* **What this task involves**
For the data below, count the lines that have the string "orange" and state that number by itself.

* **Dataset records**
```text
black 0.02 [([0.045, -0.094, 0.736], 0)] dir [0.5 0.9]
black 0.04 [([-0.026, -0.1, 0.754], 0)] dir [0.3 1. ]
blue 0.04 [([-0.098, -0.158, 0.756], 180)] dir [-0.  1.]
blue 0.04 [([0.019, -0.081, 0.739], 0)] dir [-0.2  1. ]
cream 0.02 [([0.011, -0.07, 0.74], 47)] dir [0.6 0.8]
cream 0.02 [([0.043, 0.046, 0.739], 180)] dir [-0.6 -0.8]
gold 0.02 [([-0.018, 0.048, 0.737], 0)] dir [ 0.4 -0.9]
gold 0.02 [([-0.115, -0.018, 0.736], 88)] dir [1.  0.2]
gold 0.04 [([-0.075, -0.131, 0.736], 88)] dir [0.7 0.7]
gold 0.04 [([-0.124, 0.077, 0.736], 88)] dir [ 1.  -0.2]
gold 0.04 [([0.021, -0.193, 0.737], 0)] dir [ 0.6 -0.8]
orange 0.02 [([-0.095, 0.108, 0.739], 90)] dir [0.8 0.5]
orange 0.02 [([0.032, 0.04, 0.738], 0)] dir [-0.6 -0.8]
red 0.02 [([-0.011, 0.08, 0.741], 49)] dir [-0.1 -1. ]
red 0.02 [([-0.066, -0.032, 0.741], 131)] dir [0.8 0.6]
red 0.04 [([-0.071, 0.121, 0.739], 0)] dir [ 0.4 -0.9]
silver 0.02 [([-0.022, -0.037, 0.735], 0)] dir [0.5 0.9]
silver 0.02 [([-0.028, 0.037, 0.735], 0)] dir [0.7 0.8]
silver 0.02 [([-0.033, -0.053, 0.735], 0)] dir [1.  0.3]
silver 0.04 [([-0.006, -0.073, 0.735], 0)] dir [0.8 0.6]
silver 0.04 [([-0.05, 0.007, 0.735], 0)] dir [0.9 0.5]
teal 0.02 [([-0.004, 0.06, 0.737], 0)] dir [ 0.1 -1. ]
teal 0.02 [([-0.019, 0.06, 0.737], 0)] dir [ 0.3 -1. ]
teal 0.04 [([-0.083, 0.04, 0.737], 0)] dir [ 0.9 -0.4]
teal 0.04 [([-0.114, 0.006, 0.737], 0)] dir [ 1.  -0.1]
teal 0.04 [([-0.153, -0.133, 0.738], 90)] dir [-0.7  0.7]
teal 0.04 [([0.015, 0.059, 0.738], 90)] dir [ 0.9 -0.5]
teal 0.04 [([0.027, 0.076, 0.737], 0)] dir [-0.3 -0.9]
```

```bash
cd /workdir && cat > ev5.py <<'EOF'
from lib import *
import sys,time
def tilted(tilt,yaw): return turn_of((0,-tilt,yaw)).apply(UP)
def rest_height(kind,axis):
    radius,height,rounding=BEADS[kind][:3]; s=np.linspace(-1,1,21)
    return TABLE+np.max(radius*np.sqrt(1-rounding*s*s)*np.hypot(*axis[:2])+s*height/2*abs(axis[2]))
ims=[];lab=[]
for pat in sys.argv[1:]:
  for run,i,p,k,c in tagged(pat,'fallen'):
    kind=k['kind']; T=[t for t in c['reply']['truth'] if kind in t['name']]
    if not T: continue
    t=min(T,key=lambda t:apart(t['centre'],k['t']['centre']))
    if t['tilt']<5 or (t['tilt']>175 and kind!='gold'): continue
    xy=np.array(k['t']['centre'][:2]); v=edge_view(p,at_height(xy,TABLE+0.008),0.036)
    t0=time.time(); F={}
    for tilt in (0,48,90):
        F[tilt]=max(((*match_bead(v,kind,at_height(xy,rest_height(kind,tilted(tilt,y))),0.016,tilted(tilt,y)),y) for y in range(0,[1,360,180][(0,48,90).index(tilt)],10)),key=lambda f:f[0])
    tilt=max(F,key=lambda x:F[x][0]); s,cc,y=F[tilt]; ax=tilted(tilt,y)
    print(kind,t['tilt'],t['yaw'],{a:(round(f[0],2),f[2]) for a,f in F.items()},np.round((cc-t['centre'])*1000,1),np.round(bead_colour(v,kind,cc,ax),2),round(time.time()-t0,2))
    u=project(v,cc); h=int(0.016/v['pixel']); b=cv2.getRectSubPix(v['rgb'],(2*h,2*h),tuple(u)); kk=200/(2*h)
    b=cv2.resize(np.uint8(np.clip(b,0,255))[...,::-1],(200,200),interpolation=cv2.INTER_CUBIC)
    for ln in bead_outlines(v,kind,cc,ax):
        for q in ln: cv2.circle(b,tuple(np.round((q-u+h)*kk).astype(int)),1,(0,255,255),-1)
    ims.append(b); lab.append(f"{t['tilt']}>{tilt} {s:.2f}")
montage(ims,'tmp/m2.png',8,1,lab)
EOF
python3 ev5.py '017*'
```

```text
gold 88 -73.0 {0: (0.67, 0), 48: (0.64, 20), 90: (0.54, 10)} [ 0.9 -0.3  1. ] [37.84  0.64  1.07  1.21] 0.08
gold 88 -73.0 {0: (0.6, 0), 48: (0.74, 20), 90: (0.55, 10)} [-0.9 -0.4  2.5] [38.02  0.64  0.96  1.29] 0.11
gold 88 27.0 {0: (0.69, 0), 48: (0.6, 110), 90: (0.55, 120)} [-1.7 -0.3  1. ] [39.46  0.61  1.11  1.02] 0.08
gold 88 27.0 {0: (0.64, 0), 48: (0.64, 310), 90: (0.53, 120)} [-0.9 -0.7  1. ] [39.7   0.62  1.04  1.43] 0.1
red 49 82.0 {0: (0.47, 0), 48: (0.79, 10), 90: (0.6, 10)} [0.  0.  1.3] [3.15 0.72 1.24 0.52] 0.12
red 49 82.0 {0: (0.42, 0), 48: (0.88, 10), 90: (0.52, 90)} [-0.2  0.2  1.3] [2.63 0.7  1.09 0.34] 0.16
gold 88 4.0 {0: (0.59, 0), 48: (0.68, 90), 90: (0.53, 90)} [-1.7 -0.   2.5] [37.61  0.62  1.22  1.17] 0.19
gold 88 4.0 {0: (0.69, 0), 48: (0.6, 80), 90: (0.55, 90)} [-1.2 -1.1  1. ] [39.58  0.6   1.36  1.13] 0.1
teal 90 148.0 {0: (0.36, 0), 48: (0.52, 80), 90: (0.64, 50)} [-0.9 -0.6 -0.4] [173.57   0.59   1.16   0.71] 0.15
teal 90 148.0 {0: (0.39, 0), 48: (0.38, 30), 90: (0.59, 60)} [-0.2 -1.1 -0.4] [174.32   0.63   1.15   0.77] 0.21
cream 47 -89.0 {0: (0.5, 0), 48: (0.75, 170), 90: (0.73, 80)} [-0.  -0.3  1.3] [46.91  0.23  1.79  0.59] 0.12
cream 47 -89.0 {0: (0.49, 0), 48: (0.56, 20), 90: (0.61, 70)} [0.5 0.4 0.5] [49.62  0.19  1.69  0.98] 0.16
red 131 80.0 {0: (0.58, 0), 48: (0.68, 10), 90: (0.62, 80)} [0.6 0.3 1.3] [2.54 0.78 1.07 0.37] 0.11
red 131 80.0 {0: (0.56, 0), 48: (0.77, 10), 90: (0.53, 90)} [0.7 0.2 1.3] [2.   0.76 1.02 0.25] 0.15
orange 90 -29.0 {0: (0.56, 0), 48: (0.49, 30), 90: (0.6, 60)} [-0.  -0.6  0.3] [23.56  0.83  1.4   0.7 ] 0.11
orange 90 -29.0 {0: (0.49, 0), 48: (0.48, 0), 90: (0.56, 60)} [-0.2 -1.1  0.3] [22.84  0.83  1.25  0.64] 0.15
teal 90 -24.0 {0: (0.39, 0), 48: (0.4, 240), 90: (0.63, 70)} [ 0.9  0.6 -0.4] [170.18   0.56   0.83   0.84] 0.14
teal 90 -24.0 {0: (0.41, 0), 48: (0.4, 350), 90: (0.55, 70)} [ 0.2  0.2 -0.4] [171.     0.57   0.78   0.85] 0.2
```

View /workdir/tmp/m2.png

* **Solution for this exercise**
4